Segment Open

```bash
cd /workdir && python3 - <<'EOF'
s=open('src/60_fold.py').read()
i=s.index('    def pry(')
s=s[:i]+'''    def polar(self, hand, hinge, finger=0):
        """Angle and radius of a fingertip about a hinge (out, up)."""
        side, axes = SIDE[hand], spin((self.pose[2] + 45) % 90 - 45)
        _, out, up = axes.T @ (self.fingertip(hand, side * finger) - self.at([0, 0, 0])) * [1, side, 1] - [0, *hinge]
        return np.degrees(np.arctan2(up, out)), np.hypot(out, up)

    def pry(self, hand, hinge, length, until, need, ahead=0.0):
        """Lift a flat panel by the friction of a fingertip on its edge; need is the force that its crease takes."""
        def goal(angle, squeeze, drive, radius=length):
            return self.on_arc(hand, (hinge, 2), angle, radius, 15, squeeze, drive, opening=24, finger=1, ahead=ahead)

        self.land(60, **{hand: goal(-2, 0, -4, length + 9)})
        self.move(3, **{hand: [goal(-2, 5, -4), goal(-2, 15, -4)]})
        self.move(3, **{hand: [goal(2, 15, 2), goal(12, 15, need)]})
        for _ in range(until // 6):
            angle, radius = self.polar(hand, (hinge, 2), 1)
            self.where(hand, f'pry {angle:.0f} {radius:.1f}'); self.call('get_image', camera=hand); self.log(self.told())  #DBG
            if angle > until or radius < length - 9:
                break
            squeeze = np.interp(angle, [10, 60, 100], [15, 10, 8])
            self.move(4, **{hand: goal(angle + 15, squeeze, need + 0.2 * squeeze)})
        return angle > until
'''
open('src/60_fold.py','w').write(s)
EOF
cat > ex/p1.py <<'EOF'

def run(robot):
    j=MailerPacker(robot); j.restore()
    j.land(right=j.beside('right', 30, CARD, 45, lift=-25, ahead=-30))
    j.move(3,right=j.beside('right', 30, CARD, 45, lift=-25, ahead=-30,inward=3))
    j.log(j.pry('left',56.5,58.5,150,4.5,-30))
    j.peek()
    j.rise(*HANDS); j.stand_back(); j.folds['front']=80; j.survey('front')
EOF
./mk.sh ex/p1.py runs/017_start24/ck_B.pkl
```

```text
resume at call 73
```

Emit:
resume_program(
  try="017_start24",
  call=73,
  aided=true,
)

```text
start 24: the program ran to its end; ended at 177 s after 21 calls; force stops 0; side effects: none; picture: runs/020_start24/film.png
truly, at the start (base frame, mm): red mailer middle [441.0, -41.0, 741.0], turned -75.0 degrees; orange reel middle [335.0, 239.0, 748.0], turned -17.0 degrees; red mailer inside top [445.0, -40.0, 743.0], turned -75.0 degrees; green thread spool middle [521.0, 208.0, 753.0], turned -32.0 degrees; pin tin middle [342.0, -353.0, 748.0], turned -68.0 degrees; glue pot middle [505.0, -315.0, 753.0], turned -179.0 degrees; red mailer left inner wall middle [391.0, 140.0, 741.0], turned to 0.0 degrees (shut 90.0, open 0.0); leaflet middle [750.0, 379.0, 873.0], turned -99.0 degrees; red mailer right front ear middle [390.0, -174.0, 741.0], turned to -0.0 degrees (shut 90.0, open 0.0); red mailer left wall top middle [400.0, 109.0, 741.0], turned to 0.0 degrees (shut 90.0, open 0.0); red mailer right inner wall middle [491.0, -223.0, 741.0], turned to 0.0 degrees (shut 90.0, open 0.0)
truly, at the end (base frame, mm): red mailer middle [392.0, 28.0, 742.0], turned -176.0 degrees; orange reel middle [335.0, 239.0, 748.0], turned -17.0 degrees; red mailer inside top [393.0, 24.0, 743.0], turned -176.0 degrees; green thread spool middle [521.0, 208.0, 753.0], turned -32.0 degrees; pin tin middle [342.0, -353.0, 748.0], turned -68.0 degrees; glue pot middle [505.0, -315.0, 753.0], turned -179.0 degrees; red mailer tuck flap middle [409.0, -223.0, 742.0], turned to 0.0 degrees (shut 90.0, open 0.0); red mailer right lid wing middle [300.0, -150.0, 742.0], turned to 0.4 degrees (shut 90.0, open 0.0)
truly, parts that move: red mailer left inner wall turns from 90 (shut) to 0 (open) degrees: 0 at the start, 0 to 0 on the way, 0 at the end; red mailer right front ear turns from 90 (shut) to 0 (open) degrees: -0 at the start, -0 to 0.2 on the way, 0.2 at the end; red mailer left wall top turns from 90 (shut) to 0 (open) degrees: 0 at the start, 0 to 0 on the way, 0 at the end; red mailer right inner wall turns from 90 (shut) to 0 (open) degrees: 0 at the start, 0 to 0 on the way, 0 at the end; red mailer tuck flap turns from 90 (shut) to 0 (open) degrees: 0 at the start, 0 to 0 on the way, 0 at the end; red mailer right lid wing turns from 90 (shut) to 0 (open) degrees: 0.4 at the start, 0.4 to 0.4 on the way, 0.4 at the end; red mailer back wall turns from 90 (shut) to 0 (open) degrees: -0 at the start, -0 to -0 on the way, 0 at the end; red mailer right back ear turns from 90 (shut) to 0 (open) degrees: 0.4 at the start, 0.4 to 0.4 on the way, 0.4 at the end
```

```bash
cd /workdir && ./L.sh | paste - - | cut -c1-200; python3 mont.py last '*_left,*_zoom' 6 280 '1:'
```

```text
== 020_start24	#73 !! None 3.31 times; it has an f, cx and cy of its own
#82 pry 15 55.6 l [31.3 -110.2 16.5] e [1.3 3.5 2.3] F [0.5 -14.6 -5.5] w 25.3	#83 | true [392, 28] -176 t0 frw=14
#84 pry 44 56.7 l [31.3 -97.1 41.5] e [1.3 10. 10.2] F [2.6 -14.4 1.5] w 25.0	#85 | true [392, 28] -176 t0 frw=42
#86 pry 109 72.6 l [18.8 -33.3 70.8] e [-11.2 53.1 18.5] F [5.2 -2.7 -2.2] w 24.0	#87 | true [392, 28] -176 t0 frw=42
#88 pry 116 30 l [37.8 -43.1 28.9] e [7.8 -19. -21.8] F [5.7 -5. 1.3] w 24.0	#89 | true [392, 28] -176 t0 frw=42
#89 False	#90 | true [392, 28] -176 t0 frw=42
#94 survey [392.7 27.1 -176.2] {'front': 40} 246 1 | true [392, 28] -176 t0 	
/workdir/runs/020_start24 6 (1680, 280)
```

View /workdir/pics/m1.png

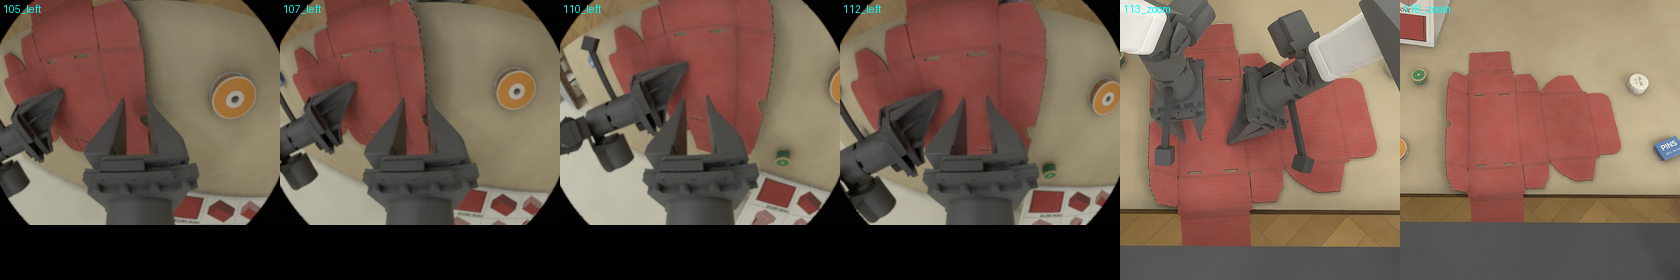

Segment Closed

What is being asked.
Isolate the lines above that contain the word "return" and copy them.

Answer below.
        return np.degrees(np.arctan2(up, out)), np.hypot(out, up)
            return self.on_arc(hand, (hinge, 2), angle, radius, 15, squeeze, drive, opening=24, finger=1, ahead=ahead)
        return angle > until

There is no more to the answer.